Jim shares a laugh with the still hospitalized Ryan.

Later, Jim visits a recuperating Ryan at the hospital and proudly shows him a detective magazine article about the case, in which their names are mentioned but barely readable and share a laugh.

Well, with a B picture, you don’t get reviewed in The New York Times, but Variety wrote, "RKO has concocted an okay cops-and-robbers melodrama ...[and] McGraw, Don McGuire and James Flavin, as cops, do very well. Talman and his cohorts put plenty of color into their heavy assignments. Adele Jergens attracts as a stripteaser and Talman's romantic interest."

Not high praise, but that was probably not the goal of the filmmakers. Made cheaply, the film did its purpose and took up screentime presumably at the bottom of a double-bill.

It’s not a bad movie; taut would seem to be an apt description as there really is never a lull in the action. But there really isn’t much of a subplot, the clandestine affair between Purvus and Yvonne. Oh, there is something going on, but there really isn’t much to talk about. It might have at least been juicier if Benny were still alive and the affair continued under his nose, so to speak, but that was not in the cards. It should be noted that Armored Car Robbery, along with The Asphalt Jungle, was one of the first heist films, with Armored Car Robbery coming out a day before the better known film, which is often credited as the first heist film.

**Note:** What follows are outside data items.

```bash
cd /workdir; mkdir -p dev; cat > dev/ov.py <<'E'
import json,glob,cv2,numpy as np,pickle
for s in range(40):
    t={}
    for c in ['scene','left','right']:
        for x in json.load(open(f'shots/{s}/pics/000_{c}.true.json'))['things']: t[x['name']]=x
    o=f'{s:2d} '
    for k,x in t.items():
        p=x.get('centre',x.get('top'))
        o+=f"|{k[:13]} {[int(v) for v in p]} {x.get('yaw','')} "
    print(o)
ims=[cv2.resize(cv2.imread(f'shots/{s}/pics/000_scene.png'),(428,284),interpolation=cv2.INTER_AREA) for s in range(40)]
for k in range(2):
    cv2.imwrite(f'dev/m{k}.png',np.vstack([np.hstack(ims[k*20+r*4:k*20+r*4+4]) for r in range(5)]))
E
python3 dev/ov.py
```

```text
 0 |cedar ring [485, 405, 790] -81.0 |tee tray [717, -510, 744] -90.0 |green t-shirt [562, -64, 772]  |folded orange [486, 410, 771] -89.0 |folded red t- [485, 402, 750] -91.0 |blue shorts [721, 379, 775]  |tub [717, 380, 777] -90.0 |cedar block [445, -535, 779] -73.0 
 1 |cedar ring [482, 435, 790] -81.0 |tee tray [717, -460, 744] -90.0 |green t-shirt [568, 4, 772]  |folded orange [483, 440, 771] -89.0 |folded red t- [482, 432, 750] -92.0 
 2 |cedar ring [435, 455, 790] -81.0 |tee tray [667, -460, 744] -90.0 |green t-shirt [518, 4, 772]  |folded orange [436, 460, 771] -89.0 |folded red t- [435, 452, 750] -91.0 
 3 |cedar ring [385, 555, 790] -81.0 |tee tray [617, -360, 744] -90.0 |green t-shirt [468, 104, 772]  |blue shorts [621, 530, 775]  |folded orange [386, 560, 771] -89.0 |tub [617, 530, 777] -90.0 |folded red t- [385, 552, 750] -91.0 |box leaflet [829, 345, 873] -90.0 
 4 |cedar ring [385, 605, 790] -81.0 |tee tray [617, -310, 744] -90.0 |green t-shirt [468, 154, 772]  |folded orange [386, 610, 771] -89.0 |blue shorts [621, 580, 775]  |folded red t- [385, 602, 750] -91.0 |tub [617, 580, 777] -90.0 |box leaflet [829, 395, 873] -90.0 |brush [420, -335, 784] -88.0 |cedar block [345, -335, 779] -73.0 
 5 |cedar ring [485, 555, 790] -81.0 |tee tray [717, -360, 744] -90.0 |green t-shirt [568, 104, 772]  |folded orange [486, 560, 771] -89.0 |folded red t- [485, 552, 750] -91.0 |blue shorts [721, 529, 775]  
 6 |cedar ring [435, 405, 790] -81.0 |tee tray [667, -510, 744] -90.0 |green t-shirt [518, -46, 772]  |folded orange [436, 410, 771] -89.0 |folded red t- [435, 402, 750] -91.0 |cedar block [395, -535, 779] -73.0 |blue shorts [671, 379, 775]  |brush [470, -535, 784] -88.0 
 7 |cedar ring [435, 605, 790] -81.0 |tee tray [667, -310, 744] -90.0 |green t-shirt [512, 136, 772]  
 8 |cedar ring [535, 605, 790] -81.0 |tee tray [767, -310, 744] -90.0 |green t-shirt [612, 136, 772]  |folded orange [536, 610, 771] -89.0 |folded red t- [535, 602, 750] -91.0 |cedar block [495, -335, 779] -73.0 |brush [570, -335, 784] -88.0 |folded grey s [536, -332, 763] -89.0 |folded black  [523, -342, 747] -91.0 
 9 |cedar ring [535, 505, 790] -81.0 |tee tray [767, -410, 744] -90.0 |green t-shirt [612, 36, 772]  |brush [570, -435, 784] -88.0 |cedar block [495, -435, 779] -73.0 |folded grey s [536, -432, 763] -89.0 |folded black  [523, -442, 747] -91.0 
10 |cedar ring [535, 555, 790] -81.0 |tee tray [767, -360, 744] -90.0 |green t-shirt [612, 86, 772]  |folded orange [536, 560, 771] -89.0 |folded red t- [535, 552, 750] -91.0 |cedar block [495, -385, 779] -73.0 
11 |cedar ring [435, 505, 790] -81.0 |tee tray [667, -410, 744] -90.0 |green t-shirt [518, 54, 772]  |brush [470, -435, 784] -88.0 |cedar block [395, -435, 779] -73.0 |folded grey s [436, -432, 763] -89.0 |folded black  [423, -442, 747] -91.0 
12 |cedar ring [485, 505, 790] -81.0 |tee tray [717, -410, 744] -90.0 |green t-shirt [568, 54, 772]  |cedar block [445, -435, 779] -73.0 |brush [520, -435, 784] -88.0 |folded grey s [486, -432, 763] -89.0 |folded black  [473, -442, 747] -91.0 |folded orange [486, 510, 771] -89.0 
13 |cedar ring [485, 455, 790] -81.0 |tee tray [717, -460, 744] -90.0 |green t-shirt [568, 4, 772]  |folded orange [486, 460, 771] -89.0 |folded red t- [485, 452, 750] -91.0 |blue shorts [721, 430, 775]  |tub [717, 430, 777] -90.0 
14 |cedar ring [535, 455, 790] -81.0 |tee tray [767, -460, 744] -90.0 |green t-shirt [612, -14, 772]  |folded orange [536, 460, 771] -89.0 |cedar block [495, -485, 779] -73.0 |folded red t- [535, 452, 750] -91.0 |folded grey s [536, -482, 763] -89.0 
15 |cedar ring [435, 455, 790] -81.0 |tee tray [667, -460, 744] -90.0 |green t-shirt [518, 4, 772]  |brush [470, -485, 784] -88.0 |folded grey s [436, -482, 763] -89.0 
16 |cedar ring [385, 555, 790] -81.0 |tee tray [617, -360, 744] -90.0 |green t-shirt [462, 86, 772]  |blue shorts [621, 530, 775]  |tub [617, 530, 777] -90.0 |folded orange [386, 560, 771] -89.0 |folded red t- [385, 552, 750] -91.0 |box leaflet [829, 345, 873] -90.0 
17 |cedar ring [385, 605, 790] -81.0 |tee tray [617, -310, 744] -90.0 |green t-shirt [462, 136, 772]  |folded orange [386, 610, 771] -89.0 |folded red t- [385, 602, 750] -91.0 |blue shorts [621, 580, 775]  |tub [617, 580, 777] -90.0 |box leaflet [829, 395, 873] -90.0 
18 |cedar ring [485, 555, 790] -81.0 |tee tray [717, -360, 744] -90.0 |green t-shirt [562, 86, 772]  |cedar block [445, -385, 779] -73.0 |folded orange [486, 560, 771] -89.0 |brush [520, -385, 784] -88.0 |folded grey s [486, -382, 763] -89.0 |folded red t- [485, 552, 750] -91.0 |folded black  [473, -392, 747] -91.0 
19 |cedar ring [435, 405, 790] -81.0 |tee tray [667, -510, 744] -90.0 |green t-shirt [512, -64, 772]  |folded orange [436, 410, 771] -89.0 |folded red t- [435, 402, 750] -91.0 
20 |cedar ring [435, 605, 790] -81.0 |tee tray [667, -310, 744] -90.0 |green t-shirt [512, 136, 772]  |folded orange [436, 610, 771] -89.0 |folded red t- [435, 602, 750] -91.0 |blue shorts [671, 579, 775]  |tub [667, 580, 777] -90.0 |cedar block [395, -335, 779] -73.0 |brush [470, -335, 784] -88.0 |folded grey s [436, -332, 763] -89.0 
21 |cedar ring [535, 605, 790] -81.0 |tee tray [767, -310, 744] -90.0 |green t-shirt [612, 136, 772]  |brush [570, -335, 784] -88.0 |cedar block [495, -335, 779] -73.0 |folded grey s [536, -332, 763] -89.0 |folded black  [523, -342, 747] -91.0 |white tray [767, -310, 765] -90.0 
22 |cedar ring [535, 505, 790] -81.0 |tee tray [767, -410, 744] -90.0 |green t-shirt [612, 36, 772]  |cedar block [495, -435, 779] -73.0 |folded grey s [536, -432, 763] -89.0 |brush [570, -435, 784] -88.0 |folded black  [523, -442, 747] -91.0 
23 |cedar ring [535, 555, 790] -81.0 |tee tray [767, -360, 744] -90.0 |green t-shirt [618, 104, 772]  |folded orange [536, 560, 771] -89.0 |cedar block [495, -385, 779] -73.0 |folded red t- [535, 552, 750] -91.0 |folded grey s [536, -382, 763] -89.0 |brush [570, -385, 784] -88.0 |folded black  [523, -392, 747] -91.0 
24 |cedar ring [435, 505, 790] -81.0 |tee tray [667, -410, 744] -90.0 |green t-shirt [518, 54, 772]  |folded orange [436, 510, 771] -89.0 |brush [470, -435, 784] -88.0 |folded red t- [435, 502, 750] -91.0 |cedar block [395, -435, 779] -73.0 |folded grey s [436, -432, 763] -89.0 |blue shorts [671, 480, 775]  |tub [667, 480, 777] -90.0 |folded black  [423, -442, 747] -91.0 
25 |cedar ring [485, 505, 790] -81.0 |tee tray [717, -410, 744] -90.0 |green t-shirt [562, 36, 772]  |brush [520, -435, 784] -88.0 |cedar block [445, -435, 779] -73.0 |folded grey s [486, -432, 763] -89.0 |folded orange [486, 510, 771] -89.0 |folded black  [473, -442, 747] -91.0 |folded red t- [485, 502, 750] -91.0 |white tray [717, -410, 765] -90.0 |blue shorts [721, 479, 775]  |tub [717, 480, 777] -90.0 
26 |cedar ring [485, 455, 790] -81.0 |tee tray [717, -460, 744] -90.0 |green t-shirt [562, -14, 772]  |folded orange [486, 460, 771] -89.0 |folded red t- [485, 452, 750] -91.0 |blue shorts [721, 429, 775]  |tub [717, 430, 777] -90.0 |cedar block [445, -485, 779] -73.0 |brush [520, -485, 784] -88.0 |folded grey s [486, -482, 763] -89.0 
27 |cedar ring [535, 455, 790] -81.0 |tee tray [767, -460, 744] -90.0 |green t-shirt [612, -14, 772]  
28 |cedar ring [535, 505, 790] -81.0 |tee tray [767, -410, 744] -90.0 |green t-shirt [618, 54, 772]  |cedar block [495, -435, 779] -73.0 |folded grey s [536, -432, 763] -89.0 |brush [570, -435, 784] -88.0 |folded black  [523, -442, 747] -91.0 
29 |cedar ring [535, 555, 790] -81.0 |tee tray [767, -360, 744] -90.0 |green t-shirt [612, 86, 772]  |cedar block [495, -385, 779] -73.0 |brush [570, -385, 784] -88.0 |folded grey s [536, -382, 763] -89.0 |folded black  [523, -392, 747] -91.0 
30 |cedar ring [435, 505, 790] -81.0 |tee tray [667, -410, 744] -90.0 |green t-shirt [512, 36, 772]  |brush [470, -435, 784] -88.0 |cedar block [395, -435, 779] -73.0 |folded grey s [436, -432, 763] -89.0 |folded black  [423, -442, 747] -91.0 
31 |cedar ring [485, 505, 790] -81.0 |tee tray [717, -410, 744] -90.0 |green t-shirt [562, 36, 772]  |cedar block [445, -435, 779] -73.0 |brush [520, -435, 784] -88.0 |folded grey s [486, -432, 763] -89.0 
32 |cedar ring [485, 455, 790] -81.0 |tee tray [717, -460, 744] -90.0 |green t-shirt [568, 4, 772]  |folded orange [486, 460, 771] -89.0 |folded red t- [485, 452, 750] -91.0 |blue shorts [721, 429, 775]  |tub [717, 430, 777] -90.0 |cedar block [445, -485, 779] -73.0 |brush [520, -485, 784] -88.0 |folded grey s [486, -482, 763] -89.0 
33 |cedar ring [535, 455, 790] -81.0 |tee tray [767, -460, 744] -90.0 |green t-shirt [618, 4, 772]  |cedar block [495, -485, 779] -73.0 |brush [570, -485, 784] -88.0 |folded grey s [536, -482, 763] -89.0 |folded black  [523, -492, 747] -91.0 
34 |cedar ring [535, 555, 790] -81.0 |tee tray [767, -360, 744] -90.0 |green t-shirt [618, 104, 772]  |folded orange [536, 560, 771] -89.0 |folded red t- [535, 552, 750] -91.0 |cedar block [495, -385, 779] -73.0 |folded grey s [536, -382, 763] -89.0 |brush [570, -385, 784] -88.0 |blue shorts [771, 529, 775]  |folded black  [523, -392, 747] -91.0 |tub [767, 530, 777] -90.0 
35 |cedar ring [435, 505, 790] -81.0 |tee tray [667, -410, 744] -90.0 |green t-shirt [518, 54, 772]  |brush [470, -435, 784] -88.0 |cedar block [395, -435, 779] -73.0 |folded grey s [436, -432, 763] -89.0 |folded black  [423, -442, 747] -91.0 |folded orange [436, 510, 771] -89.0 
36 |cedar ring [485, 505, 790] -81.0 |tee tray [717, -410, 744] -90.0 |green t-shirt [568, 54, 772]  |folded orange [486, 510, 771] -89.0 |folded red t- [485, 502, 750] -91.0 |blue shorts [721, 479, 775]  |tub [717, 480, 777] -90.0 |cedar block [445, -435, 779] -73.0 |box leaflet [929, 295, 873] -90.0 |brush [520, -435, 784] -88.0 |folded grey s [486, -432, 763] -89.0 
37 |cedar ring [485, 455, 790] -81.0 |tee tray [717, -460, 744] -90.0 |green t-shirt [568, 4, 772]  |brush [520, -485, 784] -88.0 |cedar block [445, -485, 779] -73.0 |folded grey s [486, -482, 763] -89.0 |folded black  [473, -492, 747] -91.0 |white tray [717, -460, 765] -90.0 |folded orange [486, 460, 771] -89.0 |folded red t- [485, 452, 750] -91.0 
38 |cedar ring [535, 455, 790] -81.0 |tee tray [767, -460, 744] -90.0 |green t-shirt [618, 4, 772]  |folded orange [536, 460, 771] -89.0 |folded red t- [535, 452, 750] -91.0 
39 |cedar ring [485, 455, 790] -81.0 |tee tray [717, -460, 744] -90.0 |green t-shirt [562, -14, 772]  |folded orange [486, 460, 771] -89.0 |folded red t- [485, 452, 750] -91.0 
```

Charles McGraw seems like a perfect fit for film noir. Good-looking and gravelly-voiced, he can play cop or bad guy with equal authority. Here, he’s the police detective out to revenge the death of his friend and partner. The film marks his first with a lead role and he seems to make the most of it. Still, lieutenant Jim Cordell is pretty much a one-dimensional character with a singular purpose. He doesn’t really crack a smile until the case is solved. But this seems to be a part McGraw was meant to play.

Adele Jergens got her start when, at 22, she was named “Miss World’s Fairest” at the 1939 World’s Fair in New York and later named the number-one showgirl in New York City in the early 1940s. She might remind you of Virginia Mayo, but she never would achieve her stardom. She landed a movie contract at Columbia in 1944, where the brunette actress became a blonde. She played the roles of blonde floozies and burlesque dancers in films like Down to Earth (1947) and The Dark Past (1948). In Ladies of the Chorus (1948), she was cast as the mother to Marilyn Monroe despite only being nine years her senior.

She’s back to playing a burlesque dancer in Armored Car Robbery. Again, the role is rather one-dimensional, as she gets very little to do except be the eye candy for Purvus played by William Talman.

Before Talman became famous as Perry Mason’s foil as Los Angeles District Attorney Hamilton Burger in that long running TV series (1957 to 1966), he played a significant amount of criminal types in film noirs. Armored Car Robbery marked a breakthrough for the actor. He would go on to appear in The Racket (1951), The Hitch-Hiker (1953), City That Never Sleeps (1953) and Crashout (1955).

One of the things I like best about films shot on location in Los Angeles is seeing all the things that are no longer there, like Wrigley Field, the red cars and the oil wells which used to dominate parts of the city. You also get a glimpse of what it was probably like behind the scenes at the LAPD at the time, with updates and bulletins getting to the police dispatcher on conveyor belts from the phone operators.

Not a great piece of filmmaking, Armored Car Robbery still isn’t a bad way to spend 67 minutes. You see a little of the LA that no longer exists, the start of the heist subgenre and you see an actor, Talman, at the top of his game. While you could always do better, you could do a whole lot worse.